Manufacturers bullish on industry conditions
Staff -- Industrial Distribution, 12/1/2004
Industrial manufacturing executives are forecasting a continued rise in their own companies' revenues and cash flow, positioning themselves for more and larger new investments, and readying for an increase in new hiring over the next 12 months. But they are less confident about the domestic and global economies than they were three months ago, according to the Q3 2004 PricewaterhouseCoopers' Manufacturing Barometer survey, released in October.
The survey shows that manufacturers are confident about the economic future of their industry.
Executives such as Tim Tevens, president and CEO of Columbus McKinnon Corp. and vice president of the Industrial Supply Assn., agreed, saying, "We feel very confident about our markets. Our user markets are very responsive, and for the past nine months we have been feeling very robust demand."
He said he anticipates increased revenues for his company and the industry in general.
The majority of manufacturers, on the other hand, are less upbeat about the general eco-nomy. In late October, Tevens said rising interest rates, rising oil and natural gas prices, increased health care costs, and the uncertainty of the U.S. presidential elections were factors contributing to the less than positive economic outlook.
Even with the overall economic uncertainty, Manufacturing Barometer panelists continue to maintain a positive—even improving—outlook for their companies. They project higher revenue growth, strong margins, new hiring, new capital investments, and heightened interest in mergers and acquisitions.
Although slightly fewer manufacturers expect positive growth in the year ahead (87 percent, down from 91 percent), they have boosted their average 12-month revenue growth target to 9 percent, up from 7.7 percent in the previous quarter.

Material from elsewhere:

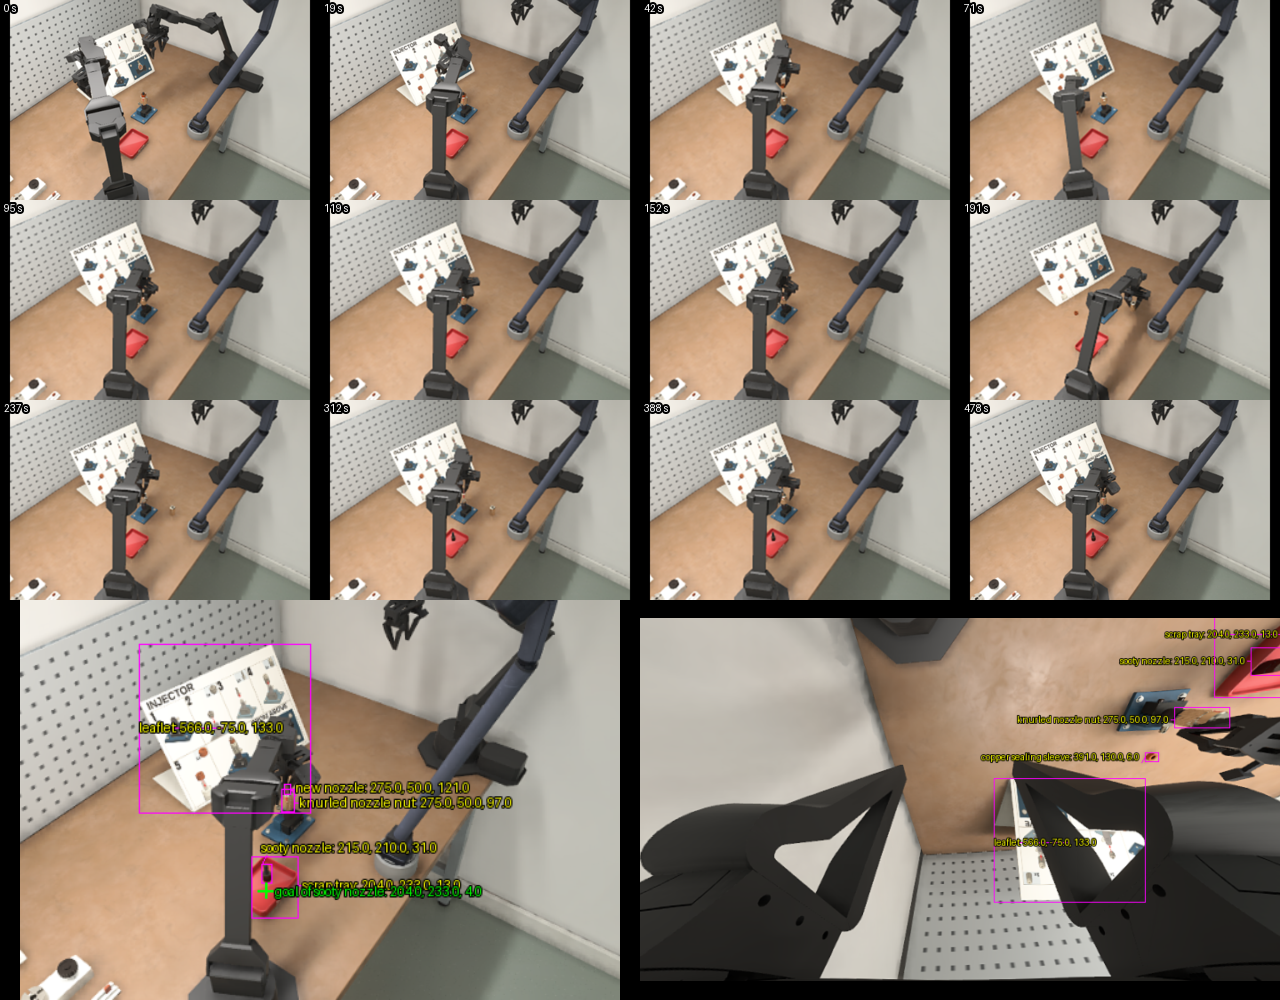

According to Ray Reynertson, president and CEO of the Sturtevant Richmont Div. of Ryeson Corp., "We will see growth for our company in the 8 to 10 percent range, with much of the growth coming from products introduced within the last two years and new products to be released this upcoming year."
Though costs were up for 53 percent of manufacturers and lower for only 23 percent last quarter, pricing power remained strong. Forty-five percent increased prices, and only 16 percent decreased them.
Though fewer manufacturers expect to hire over the next 12 months (41 percent, down from 52 percent), overall hiring plans show a strong gain, jumping to 1.7 percent of workforce, from 0.4 percent in the prior estimate.
Tevens said he does not anticipate increased hiring for his company in the next year.
"We've been fooled before and are being more cautious now," he said. "This has not been a period of normal economic recovery. We want to make sure we can keep colleagues for a long time before we hire them. The industry in general is hiring at a slower, more cautious pace because people don't want to be stuck with excess costs."
Reynertson does expect to hire, and anticipates slight growth in overall hiring.
"We will be hiring, and I believe we will see a very modest increase in manufacturing employment," he said.
More manufacturers are planning major new investments at a steady 7.4 percent of revenues. Increased budgets are expected for new product and service introductions, and for research and development.
Over the next 12 months, 55 percent of those surveyed expect to consider mergers and acquisitions, up from 43 percent in the prior quarter. Included are 39 percent contemplating the purchase of another business; 20 percent, the sale of their own business, whole or in part; and 16 percent equity spin-offs.
According to the industrial manufacturing executives surveyed, the year ahead looks promising for their industry, but their outlook on the domestic and foreign economies is anything but confident.